Rabu, 28 Agustus 2013

A New Tool Lets Brain Surgeons See What They're Doing

Doing almost anything with your eyes closed is usually pretty hard. Now consider that until recently neurosurgeons performed operations without being able to see their patients’ brains. Most still do, but now a Memphis (Tenn.)-based company called MRI Interventions (MRIC) is working to end the “poke and hope” practice. Its technology, ClearPoint, provides real-time brain imaging and step-by-step guidance and is already in use in 21 U.S. hospitals, including the Memorial Sloan-Kettering Cancer Center.

Typically, brain surgery goes something like this: Neurosurgeons obtain images of a patient’s brain, locate the problem area, and plan how best to access it. Then they cut away a portion of the skull and go to work. “The worst thing is the patients often have to be awake during these brain surgeries so they can provide feedback,” says Kim Jenkins, chief executive officer of MRI Interventions. “It’s not painful, but it’s still very disturbing—and these procedures can go on for six, eight hours.”

When neurosurgeons use the ClearPoint system, and can actually see what they’re doing, Jenkins says operation times are cut by as much as two-thirds, and patients don’t have to remain conscious.

During an operation, the patient lies inside the MRI machine, which sends brain images to a monitor on which surgeons then pinpoint their neurological target. ClearPoint software then maps out an ideal access trajectory from the surface of the skull to that target. It also highlights brain areas to be avoided, such as blood vessels.

A “smart grid,” which is affixed to the patient’s scalp, provides precise coordinates for where to enter the skull. Once a hole has been made, a “smart frame” gets attached, which has built-in, hand-controlled tools that allow the surgeon to enter and navigate the brain. Before beginning the procedure, new MRI images are taken to make sure the brain has not shifted. The system has been used, for example, to deliver drugs directly into tumors, ablate diseased tissue using lasers, and place electrodes that help treat neurological conditions like tremors or Parkinson’s disease.

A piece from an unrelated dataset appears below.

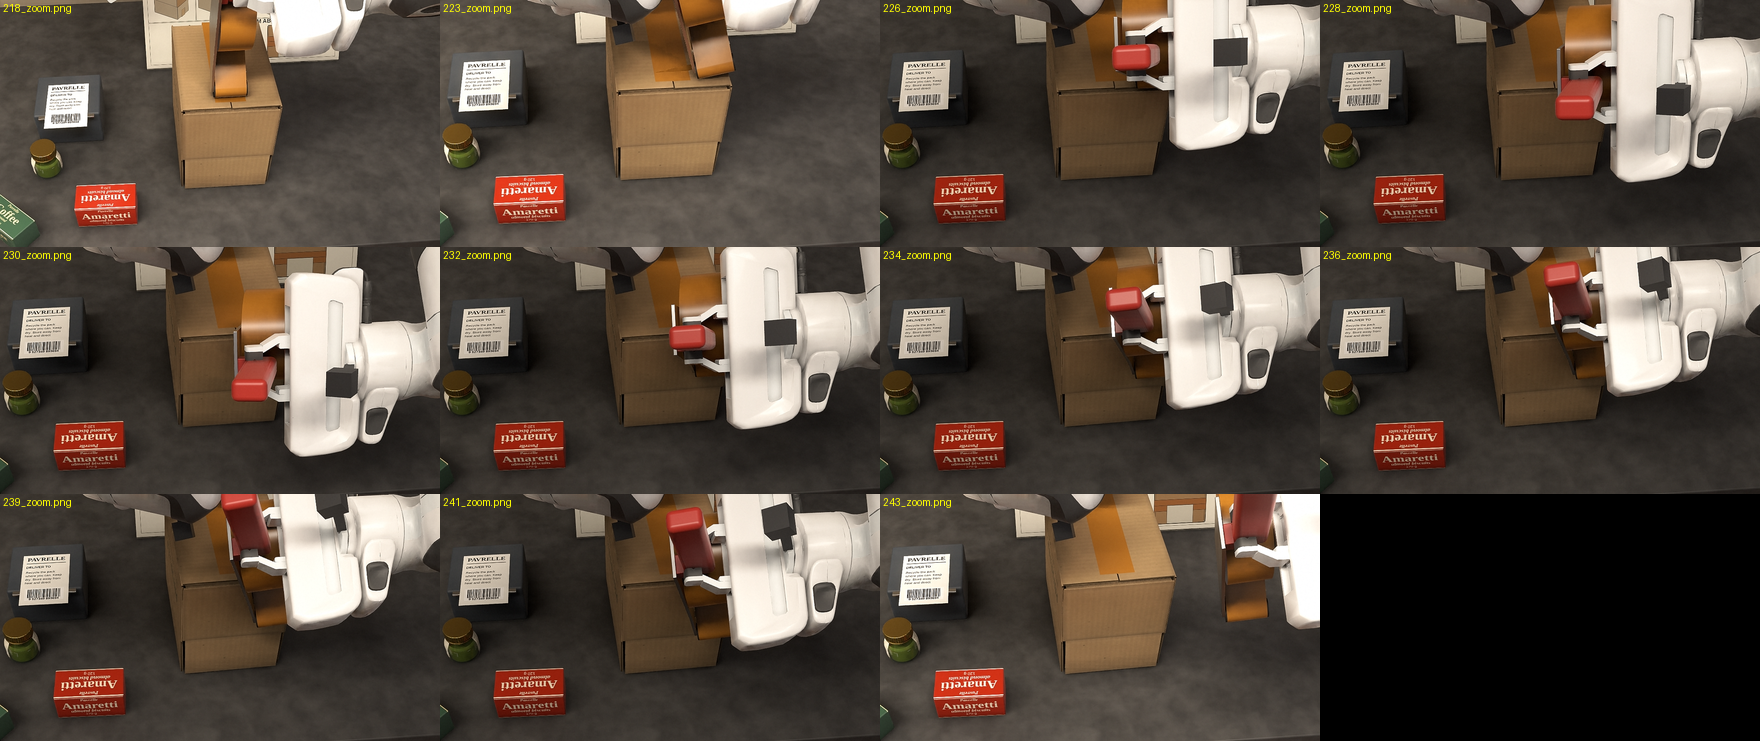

MRI Interventions first started working on ClearPoint back in 2003 and, with the help of $80 million in funding, had a finished product by 2010. The company, which went public last year, makes $130,000 on each system sold, and earns a great deal more over time on disposable components, which cost roughly $7,300 per operation.

As for using the technology, it’s probably no more difficult than operating blind. University of California, San Francisco professor Paul Larson, a neurosurgeon who’s been performing brain surgeries since 1995 and using ClearPoint since 2010, says surgeons tend to pick it up pretty quickly. “We showed [one of our residents] how it worked and had him do a procedure immediately after I’d done one,” he says. “It was fairly discouraging because I’d done hundreds of procedures like this and I thought I was fairly good, but I was only four minutes faster than he was.”